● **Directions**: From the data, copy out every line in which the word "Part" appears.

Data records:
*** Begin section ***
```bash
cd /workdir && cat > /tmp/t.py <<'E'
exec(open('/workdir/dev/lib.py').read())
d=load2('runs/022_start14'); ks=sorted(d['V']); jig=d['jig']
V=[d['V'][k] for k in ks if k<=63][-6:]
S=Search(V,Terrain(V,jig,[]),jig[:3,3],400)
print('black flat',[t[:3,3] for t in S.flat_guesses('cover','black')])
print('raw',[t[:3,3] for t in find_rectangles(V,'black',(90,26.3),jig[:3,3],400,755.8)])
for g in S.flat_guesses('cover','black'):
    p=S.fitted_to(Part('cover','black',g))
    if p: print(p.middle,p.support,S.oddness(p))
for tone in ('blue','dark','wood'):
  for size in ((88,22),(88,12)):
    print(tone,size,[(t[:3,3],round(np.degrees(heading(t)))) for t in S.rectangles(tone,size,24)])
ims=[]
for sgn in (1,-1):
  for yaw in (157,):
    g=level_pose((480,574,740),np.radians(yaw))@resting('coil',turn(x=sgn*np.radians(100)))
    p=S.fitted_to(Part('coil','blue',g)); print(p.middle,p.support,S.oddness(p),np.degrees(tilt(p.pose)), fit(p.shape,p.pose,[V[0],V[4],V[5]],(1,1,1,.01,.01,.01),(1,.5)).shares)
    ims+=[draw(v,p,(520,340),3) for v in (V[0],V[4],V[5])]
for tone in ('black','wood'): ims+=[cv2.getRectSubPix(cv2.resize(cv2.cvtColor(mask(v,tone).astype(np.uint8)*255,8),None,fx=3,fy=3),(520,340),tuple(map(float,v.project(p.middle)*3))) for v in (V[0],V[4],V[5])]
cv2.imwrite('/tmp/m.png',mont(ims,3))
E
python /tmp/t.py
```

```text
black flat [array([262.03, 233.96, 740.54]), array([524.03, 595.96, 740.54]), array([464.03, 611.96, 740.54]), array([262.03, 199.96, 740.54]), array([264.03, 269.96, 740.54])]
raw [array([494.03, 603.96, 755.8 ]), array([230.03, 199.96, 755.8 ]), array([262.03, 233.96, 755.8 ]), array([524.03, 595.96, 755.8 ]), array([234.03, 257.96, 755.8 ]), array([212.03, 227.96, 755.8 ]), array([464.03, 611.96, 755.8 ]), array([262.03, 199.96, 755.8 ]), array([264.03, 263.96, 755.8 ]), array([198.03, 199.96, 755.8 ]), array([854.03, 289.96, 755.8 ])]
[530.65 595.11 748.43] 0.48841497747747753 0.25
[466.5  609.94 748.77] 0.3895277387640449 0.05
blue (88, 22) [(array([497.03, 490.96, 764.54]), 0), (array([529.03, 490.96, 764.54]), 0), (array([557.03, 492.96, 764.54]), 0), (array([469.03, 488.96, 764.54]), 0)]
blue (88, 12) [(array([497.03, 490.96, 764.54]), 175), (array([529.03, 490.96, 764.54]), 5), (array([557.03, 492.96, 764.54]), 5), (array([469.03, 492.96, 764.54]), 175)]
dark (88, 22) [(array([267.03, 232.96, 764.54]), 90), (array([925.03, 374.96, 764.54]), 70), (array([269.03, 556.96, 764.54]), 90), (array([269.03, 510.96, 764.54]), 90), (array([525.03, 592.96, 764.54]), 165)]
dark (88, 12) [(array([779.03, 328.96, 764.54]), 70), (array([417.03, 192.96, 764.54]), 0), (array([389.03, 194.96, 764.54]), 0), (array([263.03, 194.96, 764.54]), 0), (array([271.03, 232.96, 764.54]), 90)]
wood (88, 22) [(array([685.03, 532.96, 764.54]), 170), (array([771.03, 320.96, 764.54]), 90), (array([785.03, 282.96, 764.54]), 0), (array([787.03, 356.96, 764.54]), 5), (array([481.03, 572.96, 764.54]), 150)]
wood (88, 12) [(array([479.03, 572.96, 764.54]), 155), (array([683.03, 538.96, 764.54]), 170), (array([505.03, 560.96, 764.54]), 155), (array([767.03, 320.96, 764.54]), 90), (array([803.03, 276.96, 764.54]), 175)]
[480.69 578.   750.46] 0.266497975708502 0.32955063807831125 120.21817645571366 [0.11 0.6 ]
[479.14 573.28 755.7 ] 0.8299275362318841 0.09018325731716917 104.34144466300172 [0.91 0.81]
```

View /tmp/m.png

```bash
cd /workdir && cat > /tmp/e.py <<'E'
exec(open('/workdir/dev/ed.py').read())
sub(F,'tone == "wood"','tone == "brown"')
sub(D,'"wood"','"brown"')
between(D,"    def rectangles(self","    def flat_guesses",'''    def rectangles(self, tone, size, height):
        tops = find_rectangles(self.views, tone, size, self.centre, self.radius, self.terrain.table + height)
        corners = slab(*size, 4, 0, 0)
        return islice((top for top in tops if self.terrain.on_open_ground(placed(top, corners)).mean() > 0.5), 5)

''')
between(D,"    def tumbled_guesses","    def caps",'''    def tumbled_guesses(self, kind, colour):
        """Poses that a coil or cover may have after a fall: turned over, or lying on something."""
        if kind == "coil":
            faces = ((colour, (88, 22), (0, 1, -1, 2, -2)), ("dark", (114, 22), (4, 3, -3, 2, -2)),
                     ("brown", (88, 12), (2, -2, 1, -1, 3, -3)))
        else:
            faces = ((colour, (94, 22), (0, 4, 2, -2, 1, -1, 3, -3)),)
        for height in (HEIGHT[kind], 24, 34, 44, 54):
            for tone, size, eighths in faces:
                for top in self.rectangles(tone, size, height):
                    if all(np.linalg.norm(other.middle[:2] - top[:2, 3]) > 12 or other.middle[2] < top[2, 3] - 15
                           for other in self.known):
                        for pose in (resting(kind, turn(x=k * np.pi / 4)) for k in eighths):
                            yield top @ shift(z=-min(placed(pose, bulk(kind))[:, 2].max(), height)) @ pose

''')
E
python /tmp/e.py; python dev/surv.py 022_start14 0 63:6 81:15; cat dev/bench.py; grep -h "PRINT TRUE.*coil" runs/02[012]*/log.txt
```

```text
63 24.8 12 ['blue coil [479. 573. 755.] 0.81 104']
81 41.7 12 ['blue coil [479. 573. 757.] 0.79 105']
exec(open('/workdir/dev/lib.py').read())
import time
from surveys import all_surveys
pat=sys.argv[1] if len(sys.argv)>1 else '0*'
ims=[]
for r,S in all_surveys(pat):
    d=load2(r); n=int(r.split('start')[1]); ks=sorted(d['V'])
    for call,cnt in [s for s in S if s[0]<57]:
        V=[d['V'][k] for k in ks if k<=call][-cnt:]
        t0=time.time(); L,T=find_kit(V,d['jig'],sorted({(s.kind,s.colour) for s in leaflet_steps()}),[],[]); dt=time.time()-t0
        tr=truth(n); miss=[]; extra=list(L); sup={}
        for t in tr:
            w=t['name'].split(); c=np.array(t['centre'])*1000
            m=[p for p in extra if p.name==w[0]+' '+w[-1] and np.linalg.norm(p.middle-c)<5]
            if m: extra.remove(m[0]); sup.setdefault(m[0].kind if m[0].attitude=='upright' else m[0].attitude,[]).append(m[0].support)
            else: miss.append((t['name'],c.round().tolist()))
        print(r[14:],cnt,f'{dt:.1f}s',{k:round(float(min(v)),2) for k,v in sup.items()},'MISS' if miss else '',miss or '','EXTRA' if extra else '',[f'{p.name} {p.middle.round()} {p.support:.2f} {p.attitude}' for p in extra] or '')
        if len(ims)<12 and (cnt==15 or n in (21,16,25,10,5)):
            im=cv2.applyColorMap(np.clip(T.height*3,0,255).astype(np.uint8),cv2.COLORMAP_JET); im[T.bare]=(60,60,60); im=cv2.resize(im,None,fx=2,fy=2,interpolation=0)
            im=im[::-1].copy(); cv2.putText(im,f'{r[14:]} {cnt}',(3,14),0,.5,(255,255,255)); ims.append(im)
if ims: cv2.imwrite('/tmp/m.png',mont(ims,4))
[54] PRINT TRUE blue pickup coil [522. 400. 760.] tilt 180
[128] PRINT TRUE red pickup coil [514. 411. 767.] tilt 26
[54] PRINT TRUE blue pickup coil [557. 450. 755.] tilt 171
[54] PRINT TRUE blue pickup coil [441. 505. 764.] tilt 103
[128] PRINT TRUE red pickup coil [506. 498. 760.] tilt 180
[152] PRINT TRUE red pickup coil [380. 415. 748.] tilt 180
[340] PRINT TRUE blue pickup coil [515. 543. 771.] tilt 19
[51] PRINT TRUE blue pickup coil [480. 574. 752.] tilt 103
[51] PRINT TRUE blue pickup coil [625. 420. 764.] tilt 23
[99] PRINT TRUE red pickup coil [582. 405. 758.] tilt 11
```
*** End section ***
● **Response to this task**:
    p=S.fitted_to(Part('cover','black',g))
    p=S.fitted_to(Part('coil','blue',g)); print(p.middle,p.support,S.oddness(p),np.degrees(tilt(p.pose)), fit(p.shape,p.pose,[V[0],V[4],V[5]],(1,1,1,.01,.01,.01),(1,.5)).shares)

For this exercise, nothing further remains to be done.